BLOOMBERG NEWS The hackers who disabled popular Web sites this week used software easily found on the Internet, surprising experts who thought the sites were immune to such attacks.

"No one thought that you could harness enough machines to take these huge sites down," said Weld Pond, a hacker who works for a security consultant, At Stake Inc. "Someone's proving a point."

It takes only limited technical skill to download software such as Tribal Flood that can overwhelm a computer with requests for information, or hits. Security consultants thought the big sites were safe because they run on multiple computer servers and routers that handle enormous amounts of traffic.

Experts suspect that the culprits installed the software on hundreds of Internet-connected computers in college computer labs or other locations with limited security. The compromised computers can be controlled remotely or programmed to attack a Web site at a certain time, said Cary Cohen of the federally funded Computer Emergency Response Team at Carnegie-Mellon University.

"The Internet is as strong as its weakest links, the host computers," Cohen said.

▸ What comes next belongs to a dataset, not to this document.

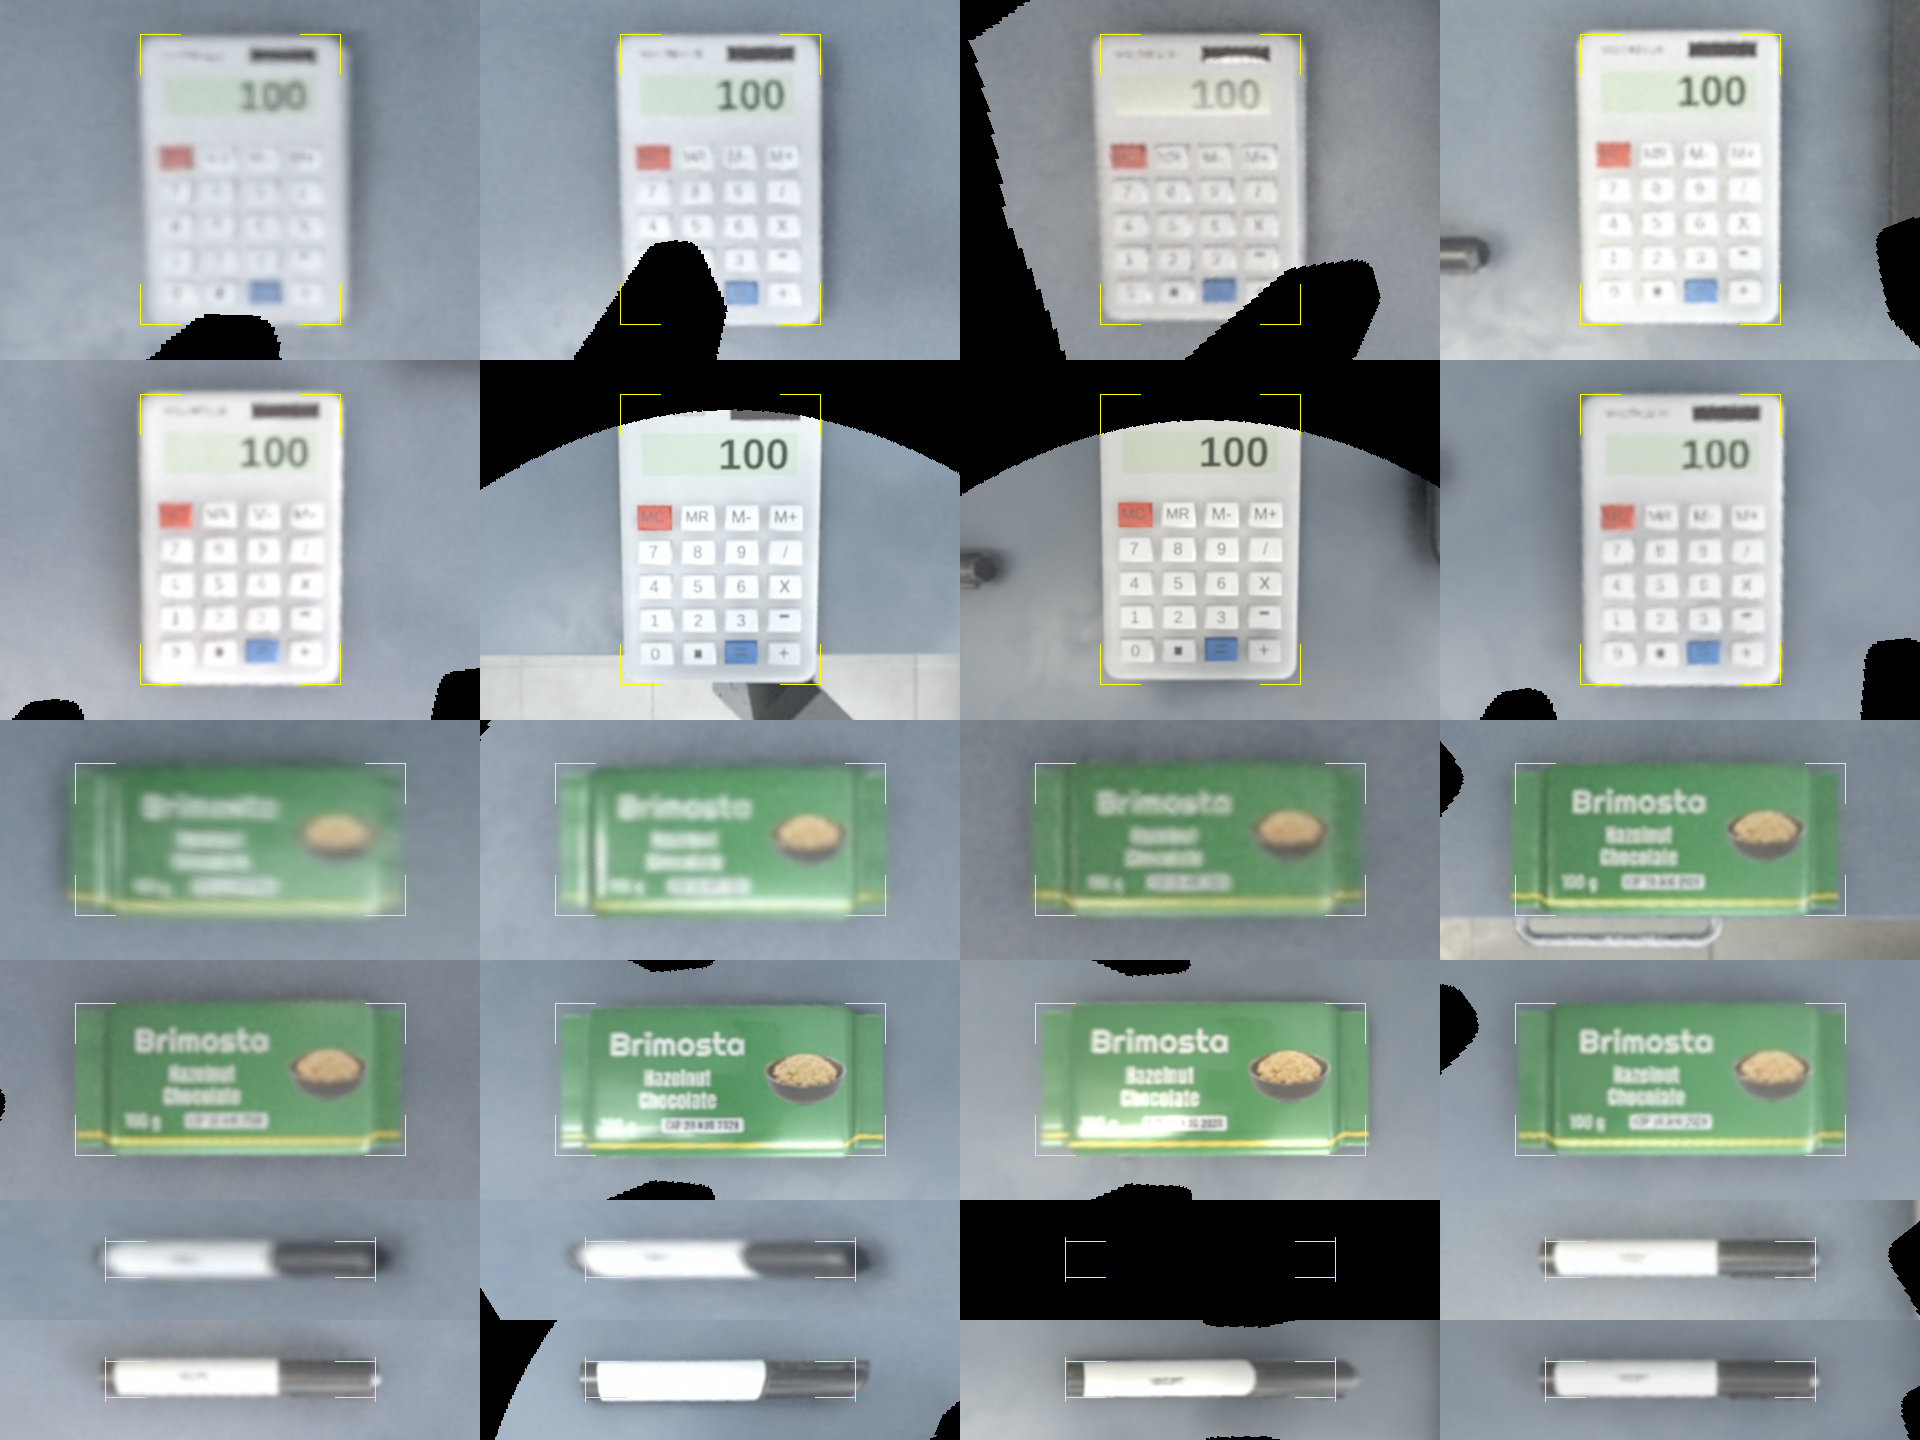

Swamping Web sites to create a condition known as denial of service has been done more often as the software has become more available on the Internet, said Randall Nichols, a security consultant and the coauthor of Defending Your Digital Assets.

The Pentagon used denial-of-service tactics to disrupt computer systems used by Iraq during the Persian Gulf war, Nichols said. China and Taiwan also have been known to attack each other this way, he said.

The hackers probably used hundreds of computers for this week's attacks, indicating that they were well-organized and might have planned their campaign for months, At Stake's Pond said. He and others speculated that the hackers could be young pranksters trying to impress their friends.

Others think the perpetrators might have more sinister motives.

"While all the commotion is going on, it creates a smoke screen to do dirty work and gain access to sensitive information or [to compromise] privacy," said Thomas Noonan, chief executive of ISS Group Inc., which makes software to detect hacker break-ins.

Some questions and answers about the cyberattacks:

Question: If these attacks have occurred for years, why are they getting attention now?

Answer: Hackers have become more sophisticated, and have developed programs that automate such an attack. That allows hackers to overwhelm some of the most prominent sites already designed to handle large amounts of traffic.

Q: How can hackers get hundreds of computer administrators to cooperate?

A: They do not. But some of their automated tools find weaknesses in computer systems to plant the damaging program that will remain dormant until the appointed time of attack. If the hackers route the program through someone else's computer, it makes it more difficult to trace the attack.

http://www.phillynews.com/inquirer/2000/Feb/10/national/HACKSIDE10.htm

Q:. What can sites do to prevent such attacks?

A: Little, according to Mark Zajicek, a team leader at the CERT Coordination Center at Carnegie Mellon. He said the focus instead must be on increasing security of other computers so that they cannot be commanded to launch such attacks.